February 22, 2025

The Concentration Paradox

Why Mid-Market Outperformance Matters  ↓  

In today's edition:
  • The dangerous concentration of capital in private markets
  • Why the best returns aren't where the money is flowing
  • The data-backed case for mid-market
  • What critics get wrong

0.2% Control 20%: The Capital Concentration Problem

Private markets have an allocation problem.

Just 0.2% of managers control 20% of all private equity capital. This concentration would make sense if it aligned with performance. It doesn't.

Institutional capital continues flooding into the largest fund managers. Meanwhile, the data consistently shows superior performance in mid-market investments.

Large funds occasionally venture into mid-market deals. But their primary focus remains on larger transactions. They need to put significant capital to work efficiently.

This disconnect isn't a matter of opinion. It's documented in the numbers.

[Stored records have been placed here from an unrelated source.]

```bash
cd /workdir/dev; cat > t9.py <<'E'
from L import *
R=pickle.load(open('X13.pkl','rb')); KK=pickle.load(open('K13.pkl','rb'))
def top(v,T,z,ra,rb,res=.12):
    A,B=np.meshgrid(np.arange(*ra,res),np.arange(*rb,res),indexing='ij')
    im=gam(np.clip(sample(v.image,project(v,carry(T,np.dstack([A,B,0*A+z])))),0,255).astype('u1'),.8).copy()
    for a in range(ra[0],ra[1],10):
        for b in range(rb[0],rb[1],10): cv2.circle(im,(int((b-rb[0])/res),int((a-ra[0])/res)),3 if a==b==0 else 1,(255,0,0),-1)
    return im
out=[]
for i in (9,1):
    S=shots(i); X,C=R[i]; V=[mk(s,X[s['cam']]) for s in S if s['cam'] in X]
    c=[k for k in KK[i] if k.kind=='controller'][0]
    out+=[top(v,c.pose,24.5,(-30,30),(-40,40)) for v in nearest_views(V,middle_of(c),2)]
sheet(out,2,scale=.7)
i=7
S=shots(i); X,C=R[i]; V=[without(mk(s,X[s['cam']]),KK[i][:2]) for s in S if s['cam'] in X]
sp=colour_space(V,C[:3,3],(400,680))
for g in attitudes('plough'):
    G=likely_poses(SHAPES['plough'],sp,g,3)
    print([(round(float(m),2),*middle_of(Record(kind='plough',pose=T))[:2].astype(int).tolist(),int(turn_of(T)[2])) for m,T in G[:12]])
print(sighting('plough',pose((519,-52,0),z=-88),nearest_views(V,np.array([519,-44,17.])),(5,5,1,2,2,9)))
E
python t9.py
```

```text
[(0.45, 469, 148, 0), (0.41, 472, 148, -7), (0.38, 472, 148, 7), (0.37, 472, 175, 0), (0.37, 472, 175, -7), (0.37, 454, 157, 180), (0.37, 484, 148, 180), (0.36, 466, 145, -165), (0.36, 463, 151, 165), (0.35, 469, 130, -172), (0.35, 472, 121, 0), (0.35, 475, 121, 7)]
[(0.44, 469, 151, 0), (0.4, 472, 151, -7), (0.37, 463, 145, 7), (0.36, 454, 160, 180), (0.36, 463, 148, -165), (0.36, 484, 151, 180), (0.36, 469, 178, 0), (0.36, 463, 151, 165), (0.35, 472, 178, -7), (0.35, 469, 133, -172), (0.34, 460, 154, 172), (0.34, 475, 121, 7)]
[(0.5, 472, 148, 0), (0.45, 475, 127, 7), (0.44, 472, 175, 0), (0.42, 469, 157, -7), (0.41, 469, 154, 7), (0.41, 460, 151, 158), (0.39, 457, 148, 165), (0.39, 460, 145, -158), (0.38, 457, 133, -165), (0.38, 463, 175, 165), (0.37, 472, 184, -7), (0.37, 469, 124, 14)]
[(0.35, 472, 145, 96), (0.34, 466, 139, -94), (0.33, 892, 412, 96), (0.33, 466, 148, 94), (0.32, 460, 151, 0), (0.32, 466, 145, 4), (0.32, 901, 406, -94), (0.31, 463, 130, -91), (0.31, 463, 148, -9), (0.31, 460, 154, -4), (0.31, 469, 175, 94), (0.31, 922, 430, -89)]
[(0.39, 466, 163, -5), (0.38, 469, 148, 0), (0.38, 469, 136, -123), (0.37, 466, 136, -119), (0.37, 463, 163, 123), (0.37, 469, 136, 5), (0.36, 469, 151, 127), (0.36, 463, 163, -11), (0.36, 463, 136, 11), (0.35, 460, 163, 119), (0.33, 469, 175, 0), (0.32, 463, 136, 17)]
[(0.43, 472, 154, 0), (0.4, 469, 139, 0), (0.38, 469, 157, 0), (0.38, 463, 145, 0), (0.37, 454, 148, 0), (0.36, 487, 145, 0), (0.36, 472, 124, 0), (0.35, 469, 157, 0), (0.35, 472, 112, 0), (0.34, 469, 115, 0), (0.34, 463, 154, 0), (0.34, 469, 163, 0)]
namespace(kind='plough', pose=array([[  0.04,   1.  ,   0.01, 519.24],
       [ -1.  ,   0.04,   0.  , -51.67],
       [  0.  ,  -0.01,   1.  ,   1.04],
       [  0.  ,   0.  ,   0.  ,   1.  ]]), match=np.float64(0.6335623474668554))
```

500 Basis Points: The Mid-Market Performance Edge

The evidence is compelling:

  • ​PineBridge research​ shows upper quartile U.S. mid-market buyout funds outperform large-cap focused funds by over 500 basis points annually.
  • ​Morgan Stanley's analysis​ found mid-market companies generate 2.9x revenue growth from entry to exit. Large-cap acquisitions? Just 0.75x.
  • Mid-market company EBITDA growth hits 2.7x from acquisition to exit. Large-cap deals don't come close.

This performance gap persists even in challenging environments. During the recent rate hike cycle, mid-market funds delivered 12.7% IRR versus just 7.6% for large-cap funds, according to​ FS Investments' 2024 analysis​.

The numbers don't lie. This performance gap represents the difference between top-quartile and mediocre returns for institutional portfolios.

7.6x vs 11.8x: The Valuation Gap That Drives Returns

Why such dramatic outperformance? Two key factors.

First, mid-market deals come at better prices.

​Crosbie & Co. research​ quantifies this gap:

  • Mid-market acquisitions: 7.6x TEV/EBITDA (2022)
  • Large-cap acquisitions: 11.8x TEV/EBITDA
  • Discount: A full 36%

Second, mid-market investments create more real business value.​ Morgan Stanley research​ found 75% of mid-market value comes from revenue and EBITDA improvements. Large-cap companies? Just 35%.

This pricing advantage exists because mega-funds must deploy enormous capital pools. They chase the same limited set of large targets. They bid up prices.

Mid-market specialists operate in less competitive environments. They find value in sectors and niches overlooked by larger players.

The formula for outperformance becomes clear: Lower entry prices + stronger operational improvements = superior returns.

94% of Deals, Not Enough Capital: The Mid-Market Opportunity

The concentration of capital in large managers doesn't happen without reason. These firms offer important advantages:

  • Efficiency in deploying large sums
  • Simplified portfolio construction and oversight
  • Reduced career risk for investment committees

Large funds might claim they invest in the mid-market too. Don't be fooled.

There's a fundamental difference between a mega-fund occasionally doing smaller deals and specialized mid-market managers. The specialists:

  • Focus exclusively on this segment
  • Build networks and expertise specifically for these company sizes
  • Give appropriate attention to deals that would be rounding errors for larger funds
  • Aren't simultaneously pulled toward deploying capital in larger transactions

The scale of this specialized opportunity is compelling.

​Juniper Square reports​ that mid-market focused funds represent 58.7% of all U.S. PE funds by count in Q3 2023. Their highest proportion since 2009.

According to​ PineBridge​, mid-market transactions account for 94% of all PE deals globally.

If institutional investors redirected even a portion of capital from the largest managers to specialist mid-market firms, the value creation would be measured in tens of billions annually.

Forward-thinking allocators are recognizing the disconnect: they understand that the concentration of capital in the largest managers isn't validation.

It's an opportunity to focus where the specialists operate.

In an industry where everyone claims alpha, dedicated mid-market managers offer something increasingly rare: focus, expertise, attention… and evidence-based returns.